Friday, April 19, 2024

Electricity reform seen as threat to solar energy installations

The federal government’s proposed electricity reform poses a threat to home solar energy installations, according to energy sector insiders, but Energy Minister Rocío Nahle denies that is the case.

President López Obrador sent a constitutional bill to Congress in October whose main objective is to guarantee 54% of the power market to the state-owned Federal Electricity Commission (CFE)

A vote on the bill is set to take place next April, but there is no guarantee it will pass Congress as the ruling Morena party and its allies don’t have the two-thirds majority required to approve constitutional reforms without the support of opposition parties.

López Obrador’s bill doesn’t specifically mention distributed generation – a term that refers to a variety of technologies that generate electricity at or near where it will be used, such as solar panels – but it does say that private sector electricity generation permits and contracts with the CFE to buy that power will be canceled.

Three energy sector experts who spoke with the newspaper Milenio believe that the reform – if passed in its current form – could spell the end for rooftop solar panels installed on people’s homes and on the premises and facilities of businesses.

About US $3.14 billion has been invested in solar panels, according to the Energy Regulatory Commission, and some 95% of them are installed at people’s homes and at small and medium-sized businesses. Solar is the source of 99.15% of more than 242,000 distributed generation points with wind, hydro, biogas, biomass, gas, diesel and cogeneration contributing to the small remainder.

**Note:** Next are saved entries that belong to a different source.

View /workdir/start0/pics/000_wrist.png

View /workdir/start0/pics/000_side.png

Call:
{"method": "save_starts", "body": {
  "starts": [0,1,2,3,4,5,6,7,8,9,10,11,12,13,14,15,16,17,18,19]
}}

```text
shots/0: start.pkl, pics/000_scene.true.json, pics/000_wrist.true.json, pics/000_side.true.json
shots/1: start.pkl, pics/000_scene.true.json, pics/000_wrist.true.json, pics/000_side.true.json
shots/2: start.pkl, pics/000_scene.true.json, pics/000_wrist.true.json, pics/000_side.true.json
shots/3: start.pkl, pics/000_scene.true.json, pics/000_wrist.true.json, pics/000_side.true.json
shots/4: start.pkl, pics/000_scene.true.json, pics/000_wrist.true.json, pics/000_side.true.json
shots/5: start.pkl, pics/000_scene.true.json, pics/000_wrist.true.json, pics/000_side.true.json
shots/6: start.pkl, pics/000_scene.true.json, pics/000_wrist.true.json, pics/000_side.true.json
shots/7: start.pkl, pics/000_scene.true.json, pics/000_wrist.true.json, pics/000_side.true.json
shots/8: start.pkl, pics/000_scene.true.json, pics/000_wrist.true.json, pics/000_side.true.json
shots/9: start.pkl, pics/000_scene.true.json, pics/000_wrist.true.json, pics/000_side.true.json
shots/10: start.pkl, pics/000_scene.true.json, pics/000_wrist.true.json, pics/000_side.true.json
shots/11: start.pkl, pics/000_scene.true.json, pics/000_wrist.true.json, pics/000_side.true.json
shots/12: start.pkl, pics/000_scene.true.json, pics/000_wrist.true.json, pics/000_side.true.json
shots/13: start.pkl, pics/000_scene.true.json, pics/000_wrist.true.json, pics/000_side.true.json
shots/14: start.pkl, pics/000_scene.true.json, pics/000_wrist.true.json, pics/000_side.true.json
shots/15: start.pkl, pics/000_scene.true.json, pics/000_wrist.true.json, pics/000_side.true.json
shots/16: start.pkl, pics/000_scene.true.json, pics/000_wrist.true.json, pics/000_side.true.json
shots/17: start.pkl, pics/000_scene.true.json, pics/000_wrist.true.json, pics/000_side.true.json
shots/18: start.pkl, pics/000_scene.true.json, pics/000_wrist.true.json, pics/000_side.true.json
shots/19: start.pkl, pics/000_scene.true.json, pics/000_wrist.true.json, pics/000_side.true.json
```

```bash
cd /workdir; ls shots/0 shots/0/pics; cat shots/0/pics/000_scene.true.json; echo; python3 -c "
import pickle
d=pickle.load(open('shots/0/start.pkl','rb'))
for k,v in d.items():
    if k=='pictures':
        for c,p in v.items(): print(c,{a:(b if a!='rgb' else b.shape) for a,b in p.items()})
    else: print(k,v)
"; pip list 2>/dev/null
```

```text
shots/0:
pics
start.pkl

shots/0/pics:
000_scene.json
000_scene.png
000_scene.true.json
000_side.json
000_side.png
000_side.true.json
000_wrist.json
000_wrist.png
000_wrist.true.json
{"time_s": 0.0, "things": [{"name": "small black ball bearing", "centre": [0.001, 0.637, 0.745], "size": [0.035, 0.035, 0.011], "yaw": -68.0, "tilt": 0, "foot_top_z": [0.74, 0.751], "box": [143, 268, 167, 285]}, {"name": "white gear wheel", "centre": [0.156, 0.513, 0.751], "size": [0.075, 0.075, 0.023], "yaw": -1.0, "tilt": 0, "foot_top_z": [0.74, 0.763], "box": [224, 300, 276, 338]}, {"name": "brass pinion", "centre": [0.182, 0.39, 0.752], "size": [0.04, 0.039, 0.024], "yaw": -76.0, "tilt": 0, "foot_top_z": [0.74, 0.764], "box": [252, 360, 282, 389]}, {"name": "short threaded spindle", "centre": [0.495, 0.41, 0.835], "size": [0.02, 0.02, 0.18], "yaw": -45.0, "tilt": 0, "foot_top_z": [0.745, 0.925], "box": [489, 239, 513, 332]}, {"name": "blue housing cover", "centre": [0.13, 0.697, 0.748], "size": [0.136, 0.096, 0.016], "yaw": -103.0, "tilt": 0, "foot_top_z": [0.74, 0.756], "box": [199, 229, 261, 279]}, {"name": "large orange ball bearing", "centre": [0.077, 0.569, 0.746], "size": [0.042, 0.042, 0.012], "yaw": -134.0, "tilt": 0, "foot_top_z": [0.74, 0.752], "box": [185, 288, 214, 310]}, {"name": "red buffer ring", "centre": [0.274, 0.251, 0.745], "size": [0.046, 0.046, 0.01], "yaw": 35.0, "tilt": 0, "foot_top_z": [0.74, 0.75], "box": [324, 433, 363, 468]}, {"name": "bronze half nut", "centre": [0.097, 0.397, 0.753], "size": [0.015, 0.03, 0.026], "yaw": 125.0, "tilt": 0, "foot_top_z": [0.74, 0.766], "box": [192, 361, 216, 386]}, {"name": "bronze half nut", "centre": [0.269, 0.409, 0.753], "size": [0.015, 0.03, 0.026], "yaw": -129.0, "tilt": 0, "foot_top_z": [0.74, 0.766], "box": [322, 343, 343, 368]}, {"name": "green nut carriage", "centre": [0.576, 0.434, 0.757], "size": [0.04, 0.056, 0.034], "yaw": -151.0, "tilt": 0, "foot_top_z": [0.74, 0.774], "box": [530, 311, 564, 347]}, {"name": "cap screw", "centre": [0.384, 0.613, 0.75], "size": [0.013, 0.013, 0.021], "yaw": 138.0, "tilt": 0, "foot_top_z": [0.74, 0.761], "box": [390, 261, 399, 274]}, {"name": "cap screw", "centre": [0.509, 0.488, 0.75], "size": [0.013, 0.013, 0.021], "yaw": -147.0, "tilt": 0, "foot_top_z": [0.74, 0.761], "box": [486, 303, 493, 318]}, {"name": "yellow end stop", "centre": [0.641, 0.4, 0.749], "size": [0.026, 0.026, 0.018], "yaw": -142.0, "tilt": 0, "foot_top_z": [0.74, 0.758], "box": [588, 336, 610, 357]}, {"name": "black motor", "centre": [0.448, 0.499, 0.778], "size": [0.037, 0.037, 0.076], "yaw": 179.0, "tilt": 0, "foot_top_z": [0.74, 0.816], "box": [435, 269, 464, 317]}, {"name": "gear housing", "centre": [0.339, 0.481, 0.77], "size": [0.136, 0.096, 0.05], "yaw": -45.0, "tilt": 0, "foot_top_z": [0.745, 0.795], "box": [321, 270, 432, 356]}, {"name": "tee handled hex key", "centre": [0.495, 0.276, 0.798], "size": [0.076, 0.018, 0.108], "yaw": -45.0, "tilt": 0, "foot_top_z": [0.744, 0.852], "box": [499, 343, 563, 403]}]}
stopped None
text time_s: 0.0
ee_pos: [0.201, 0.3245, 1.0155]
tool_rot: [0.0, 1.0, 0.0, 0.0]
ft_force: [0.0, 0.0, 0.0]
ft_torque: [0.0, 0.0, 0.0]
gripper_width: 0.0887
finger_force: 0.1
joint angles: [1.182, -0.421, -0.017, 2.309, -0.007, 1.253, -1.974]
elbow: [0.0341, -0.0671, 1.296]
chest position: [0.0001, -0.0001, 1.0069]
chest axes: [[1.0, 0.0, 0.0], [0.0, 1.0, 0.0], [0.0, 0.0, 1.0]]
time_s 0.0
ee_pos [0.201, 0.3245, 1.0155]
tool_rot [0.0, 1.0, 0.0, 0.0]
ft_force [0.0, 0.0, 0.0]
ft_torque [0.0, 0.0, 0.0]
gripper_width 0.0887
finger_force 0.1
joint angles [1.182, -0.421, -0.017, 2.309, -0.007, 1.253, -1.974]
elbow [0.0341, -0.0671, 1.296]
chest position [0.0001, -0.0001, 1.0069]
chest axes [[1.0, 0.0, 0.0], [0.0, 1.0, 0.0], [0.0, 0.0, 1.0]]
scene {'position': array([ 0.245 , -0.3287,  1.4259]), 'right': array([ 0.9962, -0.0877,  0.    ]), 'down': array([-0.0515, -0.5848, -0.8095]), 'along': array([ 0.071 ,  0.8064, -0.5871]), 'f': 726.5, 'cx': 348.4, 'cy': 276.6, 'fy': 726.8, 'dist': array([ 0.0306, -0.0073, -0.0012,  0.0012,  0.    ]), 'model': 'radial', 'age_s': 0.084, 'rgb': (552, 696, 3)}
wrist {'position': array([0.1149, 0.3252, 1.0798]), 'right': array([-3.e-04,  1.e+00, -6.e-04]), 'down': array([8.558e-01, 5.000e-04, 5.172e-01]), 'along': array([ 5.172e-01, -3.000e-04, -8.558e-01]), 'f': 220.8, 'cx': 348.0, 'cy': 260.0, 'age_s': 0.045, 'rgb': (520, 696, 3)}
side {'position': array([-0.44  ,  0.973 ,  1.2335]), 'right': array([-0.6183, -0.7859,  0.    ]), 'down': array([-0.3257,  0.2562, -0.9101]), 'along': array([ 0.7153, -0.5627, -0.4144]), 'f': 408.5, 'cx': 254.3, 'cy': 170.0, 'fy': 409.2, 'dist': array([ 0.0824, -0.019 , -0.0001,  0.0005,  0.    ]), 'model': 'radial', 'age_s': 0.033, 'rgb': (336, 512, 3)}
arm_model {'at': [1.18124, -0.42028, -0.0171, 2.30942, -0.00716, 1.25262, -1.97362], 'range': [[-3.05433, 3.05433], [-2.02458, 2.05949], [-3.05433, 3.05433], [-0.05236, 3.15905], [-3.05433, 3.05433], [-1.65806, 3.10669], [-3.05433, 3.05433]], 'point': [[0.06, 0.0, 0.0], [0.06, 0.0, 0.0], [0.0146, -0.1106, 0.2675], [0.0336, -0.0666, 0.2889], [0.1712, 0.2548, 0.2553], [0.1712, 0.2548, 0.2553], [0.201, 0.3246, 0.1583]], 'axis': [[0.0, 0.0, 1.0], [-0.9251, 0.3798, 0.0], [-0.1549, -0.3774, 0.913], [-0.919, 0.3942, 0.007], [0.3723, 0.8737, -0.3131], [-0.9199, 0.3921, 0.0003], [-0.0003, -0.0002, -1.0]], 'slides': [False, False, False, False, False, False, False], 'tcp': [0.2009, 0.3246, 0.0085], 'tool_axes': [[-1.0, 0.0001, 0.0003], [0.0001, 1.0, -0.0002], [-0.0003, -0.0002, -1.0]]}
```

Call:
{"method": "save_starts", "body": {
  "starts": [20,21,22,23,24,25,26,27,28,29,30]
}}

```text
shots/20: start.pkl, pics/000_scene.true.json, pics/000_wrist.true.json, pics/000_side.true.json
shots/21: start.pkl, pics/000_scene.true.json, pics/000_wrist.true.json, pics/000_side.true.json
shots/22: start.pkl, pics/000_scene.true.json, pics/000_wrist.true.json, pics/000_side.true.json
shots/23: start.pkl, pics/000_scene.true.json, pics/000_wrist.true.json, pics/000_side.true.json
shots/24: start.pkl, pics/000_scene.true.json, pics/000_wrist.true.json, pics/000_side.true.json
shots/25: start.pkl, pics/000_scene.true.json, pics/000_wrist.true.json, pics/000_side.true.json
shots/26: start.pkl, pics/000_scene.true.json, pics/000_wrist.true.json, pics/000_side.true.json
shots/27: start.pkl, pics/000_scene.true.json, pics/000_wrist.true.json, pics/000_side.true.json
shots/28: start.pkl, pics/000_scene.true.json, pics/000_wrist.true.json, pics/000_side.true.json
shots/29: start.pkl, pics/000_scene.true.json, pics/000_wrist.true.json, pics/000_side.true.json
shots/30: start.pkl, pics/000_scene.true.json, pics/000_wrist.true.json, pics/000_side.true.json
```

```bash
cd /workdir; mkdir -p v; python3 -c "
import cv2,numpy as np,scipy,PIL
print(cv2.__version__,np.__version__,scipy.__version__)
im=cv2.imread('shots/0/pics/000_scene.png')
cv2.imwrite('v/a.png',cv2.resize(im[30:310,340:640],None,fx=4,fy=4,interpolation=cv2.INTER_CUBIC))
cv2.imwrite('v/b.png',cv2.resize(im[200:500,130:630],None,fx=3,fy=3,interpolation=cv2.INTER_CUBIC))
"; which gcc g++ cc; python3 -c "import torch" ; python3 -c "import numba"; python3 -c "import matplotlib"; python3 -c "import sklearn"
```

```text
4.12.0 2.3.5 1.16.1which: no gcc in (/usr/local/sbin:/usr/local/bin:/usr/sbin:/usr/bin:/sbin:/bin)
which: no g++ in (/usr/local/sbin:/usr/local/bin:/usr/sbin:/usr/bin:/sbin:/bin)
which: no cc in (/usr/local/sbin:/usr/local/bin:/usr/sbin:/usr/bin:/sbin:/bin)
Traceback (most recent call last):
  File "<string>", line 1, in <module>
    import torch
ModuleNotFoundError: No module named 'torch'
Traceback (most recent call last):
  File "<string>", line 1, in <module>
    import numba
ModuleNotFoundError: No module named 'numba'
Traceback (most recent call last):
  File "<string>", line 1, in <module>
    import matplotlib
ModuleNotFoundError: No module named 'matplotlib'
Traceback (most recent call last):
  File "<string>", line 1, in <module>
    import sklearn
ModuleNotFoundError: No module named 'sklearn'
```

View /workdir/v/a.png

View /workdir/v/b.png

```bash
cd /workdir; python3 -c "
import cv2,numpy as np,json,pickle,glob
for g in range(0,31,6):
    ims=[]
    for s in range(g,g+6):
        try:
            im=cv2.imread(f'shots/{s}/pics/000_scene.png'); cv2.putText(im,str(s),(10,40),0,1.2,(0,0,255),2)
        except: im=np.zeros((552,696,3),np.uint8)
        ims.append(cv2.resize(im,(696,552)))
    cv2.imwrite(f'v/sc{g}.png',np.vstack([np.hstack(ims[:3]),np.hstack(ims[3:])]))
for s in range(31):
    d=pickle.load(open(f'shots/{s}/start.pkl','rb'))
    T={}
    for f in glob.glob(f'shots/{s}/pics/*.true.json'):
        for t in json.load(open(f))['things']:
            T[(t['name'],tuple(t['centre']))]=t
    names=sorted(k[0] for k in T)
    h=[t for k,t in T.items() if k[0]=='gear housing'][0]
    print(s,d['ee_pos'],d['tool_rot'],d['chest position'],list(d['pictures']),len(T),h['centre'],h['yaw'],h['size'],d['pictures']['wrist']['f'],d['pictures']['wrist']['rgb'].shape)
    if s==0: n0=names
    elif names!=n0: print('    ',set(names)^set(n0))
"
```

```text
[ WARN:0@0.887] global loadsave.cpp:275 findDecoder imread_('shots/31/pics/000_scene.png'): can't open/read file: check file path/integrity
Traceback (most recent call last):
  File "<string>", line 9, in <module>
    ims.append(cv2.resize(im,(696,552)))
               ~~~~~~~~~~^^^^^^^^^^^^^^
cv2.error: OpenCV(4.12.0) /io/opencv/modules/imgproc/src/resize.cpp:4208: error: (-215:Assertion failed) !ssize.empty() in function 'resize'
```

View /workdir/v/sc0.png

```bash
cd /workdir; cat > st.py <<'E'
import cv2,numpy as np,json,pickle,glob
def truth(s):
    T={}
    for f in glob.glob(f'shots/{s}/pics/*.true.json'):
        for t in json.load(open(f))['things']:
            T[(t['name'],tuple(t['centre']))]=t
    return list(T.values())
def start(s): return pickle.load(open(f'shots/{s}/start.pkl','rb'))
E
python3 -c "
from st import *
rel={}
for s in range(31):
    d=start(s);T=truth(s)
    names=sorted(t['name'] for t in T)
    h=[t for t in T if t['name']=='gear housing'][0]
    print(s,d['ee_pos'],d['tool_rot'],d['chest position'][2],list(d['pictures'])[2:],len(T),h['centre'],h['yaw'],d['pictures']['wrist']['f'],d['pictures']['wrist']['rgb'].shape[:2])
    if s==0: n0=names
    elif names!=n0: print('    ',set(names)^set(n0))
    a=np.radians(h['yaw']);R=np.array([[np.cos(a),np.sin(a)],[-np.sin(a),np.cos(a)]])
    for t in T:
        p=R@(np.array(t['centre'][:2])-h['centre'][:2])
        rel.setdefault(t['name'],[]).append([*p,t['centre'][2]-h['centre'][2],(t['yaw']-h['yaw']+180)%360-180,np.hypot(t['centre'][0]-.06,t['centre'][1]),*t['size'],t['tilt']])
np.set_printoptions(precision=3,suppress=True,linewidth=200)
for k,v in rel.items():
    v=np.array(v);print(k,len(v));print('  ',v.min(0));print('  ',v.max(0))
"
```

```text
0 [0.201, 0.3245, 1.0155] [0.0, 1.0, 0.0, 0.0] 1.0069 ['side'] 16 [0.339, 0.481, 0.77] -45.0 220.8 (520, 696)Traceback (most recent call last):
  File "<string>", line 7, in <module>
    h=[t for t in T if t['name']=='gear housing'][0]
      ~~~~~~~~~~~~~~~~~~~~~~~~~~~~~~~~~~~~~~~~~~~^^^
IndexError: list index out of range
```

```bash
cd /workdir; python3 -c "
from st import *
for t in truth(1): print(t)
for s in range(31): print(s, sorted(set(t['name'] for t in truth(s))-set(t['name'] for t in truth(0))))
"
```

Julio Valle, spokesperson for the Mexican Solar Energy Association, asserted that the electricity reform will affect distributed generation if it passes Congress.

“I’m aware that the [energy] minister and another person have come out and said that distributed generation won’t be affected but the initiative explicitly says something else,” he said.

Rocío Nahle, energy minister since the current government took office in December 2018, said on Twitter last month that the proposed reform doesn’t seek to eliminate the use of solar panels, while Morena Deputy Manuel Rodríguez González, president of the lower house’s energy committee, later made similar remarks.

Severo López, an energy policy expert and counsel with the law firm SMPS Legal, charged that Nahle’s assertion is wrong, claiming that distributed generation will be deemed “unconstitutional” if the proposed reform becomes law.

Carlos Tapia, CEO of the consultancy Balam Energy, said the wording of the bill is highly ambiguous and that the lack of clarity is cause for concern. The text of the proposed reform leaves open the possibility that homeowners’ contracts with the CFE will be canceled, he said.

The president tours the Dos Bocas refinery last fall with Energy Minister Nahle.
The president tours the Dos Bocas refinery last fall with Energy Minister Nahle.

But Rodríguez, the deputy, said that homeowners with solar panels won’t be affected because they don’t sign contracts but rather enter into service agreements with the CFE. He did acknowledge that companies that generate their own energy will be affected if the bill passes.

López said that houses with solar distributed generation capacity need to connect to the CFE grid so that they can tap into the state-owned company’s power, or their stored electricity, when the sun isn’t shining. He disagreed with Rodríguez’s choice of language, describing the pact between homeowners and the CFE as an interconnection contract.

Special meters are installed at people’s homes to measure the quantity of energy injected into the national grid via their solar panels and the quantity of power used. Based on the measurements, a homeowner either gets a bill or a payment from the CFE each billing period.

One person who has benefited from installing solar panels at his home is Jorge Musalem. Fed up with paying up to 2,500 pesos (US $120) per month for power, he spent 50,000 pesos (about US $2,400) to install solar panels on his rooftop.

His monthly bills declined to just 150 pesos (US $7), allowing Musalem, who shares his home with five family members, to recoup his investment in less than two years. Thousands of other Mexicans have similarly cut their power bills by putting solar panels on their homes’ rooftops.

Nahle said in her October 6 tweet that the federal government has been a supporter of distributed generation since it took office in late 2018.

“It has promoted its use and funding via the Trust for Electrical Energy Savings,” she wrote, referring to a private trust set up by the CFE in 1990. “The electricity reform doesn’t considering eliminating this,” Nahle added.

More broadly, the government is considered by many to be an enemy of the renewable sector because it has enacted or is attempting to enact policies and reforms that favor the CFE and are detrimental to private renewable energy companies.